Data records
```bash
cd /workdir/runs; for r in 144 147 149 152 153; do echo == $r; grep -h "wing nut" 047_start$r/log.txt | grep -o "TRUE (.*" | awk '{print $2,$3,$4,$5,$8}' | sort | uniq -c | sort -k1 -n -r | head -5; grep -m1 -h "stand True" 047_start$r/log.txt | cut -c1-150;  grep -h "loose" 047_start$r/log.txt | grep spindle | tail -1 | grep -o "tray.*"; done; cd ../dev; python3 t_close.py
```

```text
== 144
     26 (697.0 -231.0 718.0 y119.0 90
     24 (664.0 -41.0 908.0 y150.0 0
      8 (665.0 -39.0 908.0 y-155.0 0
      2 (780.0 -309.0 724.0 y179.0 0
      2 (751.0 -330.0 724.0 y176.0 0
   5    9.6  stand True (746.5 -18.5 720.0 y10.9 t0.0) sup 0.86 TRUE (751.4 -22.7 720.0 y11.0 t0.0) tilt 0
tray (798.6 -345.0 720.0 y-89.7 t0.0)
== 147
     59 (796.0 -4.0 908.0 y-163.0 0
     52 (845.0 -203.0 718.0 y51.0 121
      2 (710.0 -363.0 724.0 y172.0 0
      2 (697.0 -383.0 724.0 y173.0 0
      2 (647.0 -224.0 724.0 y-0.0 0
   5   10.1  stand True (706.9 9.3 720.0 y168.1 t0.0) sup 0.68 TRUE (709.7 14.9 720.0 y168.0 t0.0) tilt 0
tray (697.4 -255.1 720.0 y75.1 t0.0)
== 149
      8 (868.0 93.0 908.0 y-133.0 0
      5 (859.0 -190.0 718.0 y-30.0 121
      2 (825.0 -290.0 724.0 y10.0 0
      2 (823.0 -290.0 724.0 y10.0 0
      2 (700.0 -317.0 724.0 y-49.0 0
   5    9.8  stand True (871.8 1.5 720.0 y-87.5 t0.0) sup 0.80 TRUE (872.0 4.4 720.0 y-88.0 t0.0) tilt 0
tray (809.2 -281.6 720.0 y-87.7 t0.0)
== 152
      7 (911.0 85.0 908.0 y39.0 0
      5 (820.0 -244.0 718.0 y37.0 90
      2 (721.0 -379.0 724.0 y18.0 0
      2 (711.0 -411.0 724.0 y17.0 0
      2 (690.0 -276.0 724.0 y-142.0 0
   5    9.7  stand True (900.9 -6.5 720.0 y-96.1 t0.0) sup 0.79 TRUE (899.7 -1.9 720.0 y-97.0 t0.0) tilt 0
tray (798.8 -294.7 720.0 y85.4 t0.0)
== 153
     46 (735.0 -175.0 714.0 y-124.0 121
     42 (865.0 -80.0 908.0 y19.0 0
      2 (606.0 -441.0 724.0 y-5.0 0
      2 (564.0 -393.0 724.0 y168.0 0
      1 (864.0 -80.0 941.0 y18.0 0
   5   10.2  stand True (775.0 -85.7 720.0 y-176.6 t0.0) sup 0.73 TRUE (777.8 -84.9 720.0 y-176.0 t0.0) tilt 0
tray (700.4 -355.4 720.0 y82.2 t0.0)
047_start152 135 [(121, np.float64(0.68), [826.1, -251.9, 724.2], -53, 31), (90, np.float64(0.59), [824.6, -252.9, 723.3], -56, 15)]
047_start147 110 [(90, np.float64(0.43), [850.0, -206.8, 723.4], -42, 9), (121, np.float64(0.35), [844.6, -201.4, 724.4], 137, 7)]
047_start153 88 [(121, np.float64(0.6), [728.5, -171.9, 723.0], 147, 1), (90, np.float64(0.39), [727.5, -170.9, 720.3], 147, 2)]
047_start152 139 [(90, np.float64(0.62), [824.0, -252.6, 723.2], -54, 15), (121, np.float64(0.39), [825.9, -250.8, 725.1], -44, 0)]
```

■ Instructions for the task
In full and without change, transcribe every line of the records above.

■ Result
```bash
cd /workdir/runs; for r in 144 147 149 152 153; do echo == $r; grep -h "wing nut" 047_start$r/log.txt | grep -o "TRUE (.*" | awk '{print $2,$3,$4,$5,$8}' | sort | uniq -c | sort -k1 -n -r | head -5; grep -m1 -h "stand True" 047_start$r/log.txt | cut -c1-150;  grep -h "loose" 047_start$r/log.txt | grep spindle | tail -1 | grep -o "tray.*"; done; cd ../dev; python3 t_close.py
```

```text
== 144
     26 (697.0 -231.0 718.0 y119.0 90
     24 (664.0 -41.0 908.0 y150.0 0
      8 (665.0 -39.0 908.0 y-155.0 0
      2 (780.0 -309.0 724.0 y179.0 0
      2 (751.0 -330.0 724.0 y176.0 0
   5    9.6  stand True (746.5 -18.5 720.0 y10.9 t0.0) sup 0.86 TRUE (751.4 -22.7 720.0 y11.0 t0.0) tilt 0
tray (798.6 -345.0 720.0 y-89.7 t0.0)
== 147
     59 (796.0 -4.0 908.0 y-163.0 0
     52 (845.0 -203.0 718.0 y51.0 121
      2 (710.0 -363.0 724.0 y172.0 0
      2 (697.0 -383.0 724.0 y173.0 0
      2 (647.0 -224.0 724.0 y-0.0 0
   5   10.1  stand True (706.9 9.3 720.0 y168.1 t0.0) sup 0.68 TRUE (709.7 14.9 720.0 y168.0 t0.0) tilt 0
tray (697.4 -255.1 720.0 y75.1 t0.0)
== 149
      8 (868.0 93.0 908.0 y-133.0 0
      5 (859.0 -190.0 718.0 y-30.0 121
      2 (825.0 -290.0 724.0 y10.0 0
      2 (823.0 -290.0 724.0 y10.0 0
      2 (700.0 -317.0 724.0 y-49.0 0
   5    9.8  stand True (871.8 1.5 720.0 y-87.5 t0.0) sup 0.80 TRUE (872.0 4.4 720.0 y-88.0 t0.0) tilt 0
tray (809.2 -281.6 720.0 y-87.7 t0.0)
== 152
      7 (911.0 85.0 908.0 y39.0 0
      5 (820.0 -244.0 718.0 y37.0 90
      2 (721.0 -379.0 724.0 y18.0 0
      2 (711.0 -411.0 724.0 y17.0 0
      2 (690.0 -276.0 724.0 y-142.0 0
   5    9.7  stand True (900.9 -6.5 720.0 y-96.1 t0.0) sup 0.79 TRUE (899.7 -1.9 720.0 y-97.0 t0.0) tilt 0
tray (798.8 -294.7 720.0 y85.4 t0.0)
== 153
     46 (735.0 -175.0 714.0 y-124.0 121
     42 (865.0 -80.0 908.0 y19.0 0
      2 (606.0 -441.0 724.0 y-5.0 0
      2 (564.0 -393.0 724.0 y168.0 0
      1 (864.0 -80.0 941.0 y18.0 0
   5   10.2  stand True (775.0 -85.7 720.0 y-176.6 t0.0) sup 0.73 TRUE (777.8 -84.9 720.0 y-176.0 t0.0) tilt 0
tray (700.4 -355.4 720.0 y82.2 t0.0)
047_start152 135 [(121, np.float64(0.68), [826.1, -251.9, 724.2], -53, 31), (90, np.float64(0.59), [824.6, -252.9, 723.3], -56, 15)]
047_start147 110 [(90, np.float64(0.43), [850.0, -206.8, 723.4], -42, 9), (121, np.float64(0.35), [844.6, -201.4, 724.4], 137, 7)]
047_start153 88 [(121, np.float64(0.6), [728.5, -171.9, 723.0], 147, 1), (90, np.float64(0.39), [727.5, -170.9, 720.3], 147, 2)]
047_start152 139 [(90, np.float64(0.62), [824.0, -252.6, 723.2], -54, 15), (121, np.float64(0.39), [825.9, -250.8, 725.1], -44, 0)]
```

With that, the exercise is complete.